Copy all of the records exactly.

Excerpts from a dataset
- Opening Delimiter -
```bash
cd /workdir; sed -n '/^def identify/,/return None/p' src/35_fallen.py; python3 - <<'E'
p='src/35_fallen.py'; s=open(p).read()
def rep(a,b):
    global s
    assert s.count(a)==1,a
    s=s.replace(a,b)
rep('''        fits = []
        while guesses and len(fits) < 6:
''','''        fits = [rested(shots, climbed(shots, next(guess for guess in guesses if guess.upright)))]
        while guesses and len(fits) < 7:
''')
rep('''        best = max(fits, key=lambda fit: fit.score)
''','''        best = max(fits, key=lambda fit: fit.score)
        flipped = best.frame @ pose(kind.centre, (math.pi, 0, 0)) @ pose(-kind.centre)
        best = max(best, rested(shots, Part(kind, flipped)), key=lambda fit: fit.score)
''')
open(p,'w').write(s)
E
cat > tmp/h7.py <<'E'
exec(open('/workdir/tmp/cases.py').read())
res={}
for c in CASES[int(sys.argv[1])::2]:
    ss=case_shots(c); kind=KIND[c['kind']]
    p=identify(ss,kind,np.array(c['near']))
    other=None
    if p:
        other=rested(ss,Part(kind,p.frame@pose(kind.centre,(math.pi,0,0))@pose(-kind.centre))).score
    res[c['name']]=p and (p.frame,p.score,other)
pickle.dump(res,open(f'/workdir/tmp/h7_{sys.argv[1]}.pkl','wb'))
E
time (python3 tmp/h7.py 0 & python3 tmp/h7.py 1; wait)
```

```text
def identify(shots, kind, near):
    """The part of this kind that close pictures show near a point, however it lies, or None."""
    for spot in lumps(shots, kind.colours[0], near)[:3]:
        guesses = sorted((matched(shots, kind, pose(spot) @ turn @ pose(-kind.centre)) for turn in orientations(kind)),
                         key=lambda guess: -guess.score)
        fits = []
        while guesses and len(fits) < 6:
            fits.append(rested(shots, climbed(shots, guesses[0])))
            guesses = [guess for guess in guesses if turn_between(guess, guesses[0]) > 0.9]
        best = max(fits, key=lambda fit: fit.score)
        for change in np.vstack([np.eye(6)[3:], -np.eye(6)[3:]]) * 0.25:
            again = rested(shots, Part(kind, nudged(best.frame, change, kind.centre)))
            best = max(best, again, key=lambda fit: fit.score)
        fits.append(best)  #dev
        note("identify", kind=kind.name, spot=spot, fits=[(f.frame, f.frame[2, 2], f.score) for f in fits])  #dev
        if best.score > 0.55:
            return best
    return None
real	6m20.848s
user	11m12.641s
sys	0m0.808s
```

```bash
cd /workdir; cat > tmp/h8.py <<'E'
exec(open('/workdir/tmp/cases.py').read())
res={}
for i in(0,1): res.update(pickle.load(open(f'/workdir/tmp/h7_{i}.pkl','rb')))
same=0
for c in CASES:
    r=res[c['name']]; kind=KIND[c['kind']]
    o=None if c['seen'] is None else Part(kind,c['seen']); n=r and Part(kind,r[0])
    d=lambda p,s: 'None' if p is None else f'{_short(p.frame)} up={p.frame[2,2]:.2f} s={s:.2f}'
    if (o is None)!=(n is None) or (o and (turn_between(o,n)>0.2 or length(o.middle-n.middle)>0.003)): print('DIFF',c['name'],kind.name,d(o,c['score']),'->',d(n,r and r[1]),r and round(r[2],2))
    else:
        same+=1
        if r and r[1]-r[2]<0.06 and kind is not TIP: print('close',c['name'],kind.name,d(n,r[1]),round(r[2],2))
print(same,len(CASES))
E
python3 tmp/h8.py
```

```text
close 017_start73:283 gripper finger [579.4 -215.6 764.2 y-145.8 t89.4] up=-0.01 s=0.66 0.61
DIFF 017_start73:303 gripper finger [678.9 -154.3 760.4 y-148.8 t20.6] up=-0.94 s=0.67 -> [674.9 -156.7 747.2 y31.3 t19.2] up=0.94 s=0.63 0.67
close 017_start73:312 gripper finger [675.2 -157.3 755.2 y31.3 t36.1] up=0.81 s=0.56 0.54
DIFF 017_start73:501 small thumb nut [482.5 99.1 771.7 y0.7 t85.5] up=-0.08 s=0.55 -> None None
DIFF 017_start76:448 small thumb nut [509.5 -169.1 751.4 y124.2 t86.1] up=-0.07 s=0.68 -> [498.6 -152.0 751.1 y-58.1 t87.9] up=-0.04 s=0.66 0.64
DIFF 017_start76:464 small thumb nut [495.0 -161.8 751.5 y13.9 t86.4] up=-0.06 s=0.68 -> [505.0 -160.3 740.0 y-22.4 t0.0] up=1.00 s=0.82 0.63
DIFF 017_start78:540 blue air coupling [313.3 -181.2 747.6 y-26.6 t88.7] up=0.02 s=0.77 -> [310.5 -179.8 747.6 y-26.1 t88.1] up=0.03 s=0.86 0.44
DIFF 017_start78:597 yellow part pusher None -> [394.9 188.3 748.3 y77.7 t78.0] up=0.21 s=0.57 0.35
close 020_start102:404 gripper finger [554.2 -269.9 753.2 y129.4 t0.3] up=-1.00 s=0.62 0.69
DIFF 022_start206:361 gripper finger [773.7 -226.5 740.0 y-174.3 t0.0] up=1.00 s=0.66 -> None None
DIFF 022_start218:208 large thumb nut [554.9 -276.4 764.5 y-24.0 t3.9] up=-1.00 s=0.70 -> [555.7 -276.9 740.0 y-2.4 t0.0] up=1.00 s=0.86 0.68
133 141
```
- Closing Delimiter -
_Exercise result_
```bash
cd /workdir; sed -n '/^def identify/,/return None/p' src/35_fallen.py; python3 - <<'E'
p='src/35_fallen.py'; s=open(p).read()
def rep(a,b):
    global s
    assert s.count(a)==1,a
    s=s.replace(a,b)
rep('''        fits = []
        while guesses and len(fits) < 6:
''','''        fits = [rested(shots, climbed(shots, next(guess for guess in guesses if guess.upright)))]
        while guesses and len(fits) < 7:
''')
rep('''        best = max(fits, key=lambda fit: fit.score)
''','''        best = max(fits, key=lambda fit: fit.score)
        flipped = best.frame @ pose(kind.centre, (math.pi, 0, 0)) @ pose(-kind.centre)
        best = max(best, rested(shots, Part(kind, flipped)), key=lambda fit: fit.score)
''')
open(p,'w').write(s)
E
cat > tmp/h7.py <<'E'
exec(open('/workdir/tmp/cases.py').read())
res={}
for c in CASES[int(sys.argv[1])::2]:
    ss=case_shots(c); kind=KIND[c['kind']]
    p=identify(ss,kind,np.array(c['near']))
    other=None
    if p:
        other=rested(ss,Part(kind,p.frame@pose(kind.centre,(math.pi,0,0))@pose(-kind.centre))).score
    res[c['name']]=p and (p.frame,p.score,other)
pickle.dump(res,open(f'/workdir/tmp/h7_{sys.argv[1]}.pkl','wb'))
E
time (python3 tmp/h7.py 0 & python3 tmp/h7.py 1; wait)
```

```text
def identify(shots, kind, near):
    """The part of this kind that close pictures show near a point, however it lies, or None."""
    for spot in lumps(shots, kind.colours[0], near)[:3]:
        guesses = sorted((matched(shots, kind, pose(spot) @ turn @ pose(-kind.centre)) for turn in orientations(kind)),
                         key=lambda guess: -guess.score)
        fits = []
        while guesses and len(fits) < 6:
            fits.append(rested(shots, climbed(shots, guesses[0])))
            guesses = [guess for guess in guesses if turn_between(guess, guesses[0]) > 0.9]
        best = max(fits, key=lambda fit: fit.score)
        for change in np.vstack([np.eye(6)[3:], -np.eye(6)[3:]]) * 0.25:
            again = rested(shots, Part(kind, nudged(best.frame, change, kind.centre)))
            best = max(best, again, key=lambda fit: fit.score)
        fits.append(best)  #dev
        note("identify", kind=kind.name, spot=spot, fits=[(f.frame, f.frame[2, 2], f.score) for f in fits])  #dev
        if best.score > 0.55:
            return best
    return None
real	6m20.848s
user	11m12.641s
sys	0m0.808s
```

```bash
cd /workdir; cat > tmp/h8.py <<'E'
exec(open('/workdir/tmp/cases.py').read())
res={}
for i in(0,1): res.update(pickle.load(open(f'/workdir/tmp/h7_{i}.pkl','rb')))
same=0
for c in CASES:
    r=res[c['name']]; kind=KIND[c['kind']]
    o=None if c['seen'] is None else Part(kind,c['seen']); n=r and Part(kind,r[0])
    d=lambda p,s: 'None' if p is None else f'{_short(p.frame)} up={p.frame[2,2]:.2f} s={s:.2f}'
    if (o is None)!=(n is None) or (o and (turn_between(o,n)>0.2 or length(o.middle-n.middle)>0.003)): print('DIFF',c['name'],kind.name,d(o,c['score']),'->',d(n,r and r[1]),r and round(r[2],2))
    else:
        same+=1
        if r and r[1]-r[2]<0.06 and kind is not TIP: print('close',c['name'],kind.name,d(n,r[1]),round(r[2],2))
print(same,len(CASES))
E
python3 tmp/h8.py
```

```text
close 017_start73:283 gripper finger [579.4 -215.6 764.2 y-145.8 t89.4] up=-0.01 s=0.66 0.61
DIFF 017_start73:303 gripper finger [678.9 -154.3 760.4 y-148.8 t20.6] up=-0.94 s=0.67 -> [674.9 -156.7 747.2 y31.3 t19.2] up=0.94 s=0.63 0.67
close 017_start73:312 gripper finger [675.2 -157.3 755.2 y31.3 t36.1] up=0.81 s=0.56 0.54
DIFF 017_start73:501 small thumb nut [482.5 99.1 771.7 y0.7 t85.5] up=-0.08 s=0.55 -> None None
DIFF 017_start76:448 small thumb nut [509.5 -169.1 751.4 y124.2 t86.1] up=-0.07 s=0.68 -> [498.6 -152.0 751.1 y-58.1 t87.9] up=-0.04 s=0.66 0.64
DIFF 017_start76:464 small thumb nut [495.0 -161.8 751.5 y13.9 t86.4] up=-0.06 s=0.68 -> [505.0 -160.3 740.0 y-22.4 t0.0] up=1.00 s=0.82 0.63
DIFF 017_start78:540 blue air coupling [313.3 -181.2 747.6 y-26.6 t88.7] up=0.02 s=0.77 -> [310.5 -179.8 747.6 y-26.1 t88.1] up=0.03 s=0.86 0.44
DIFF 017_start78:597 yellow part pusher None -> [394.9 188.3 748.3 y77.7 t78.0] up=0.21 s=0.57 0.35
close 020_start102:404 gripper finger [554.2 -269.9 753.2 y129.4 t0.3] up=-1.00 s=0.62 0.69
DIFF 022_start206:361 gripper finger [773.7 -226.5 740.0 y-174.3 t0.0] up=1.00 s=0.66 -> None None
DIFF 022_start218:208 large thumb nut [554.9 -276.4 764.5 y-24.0 t3.9] up=-1.00 s=0.70 -> [555.7 -276.9 740.0 y-2.4 t0.0] up=1.00 s=0.86 0.68
133 141
```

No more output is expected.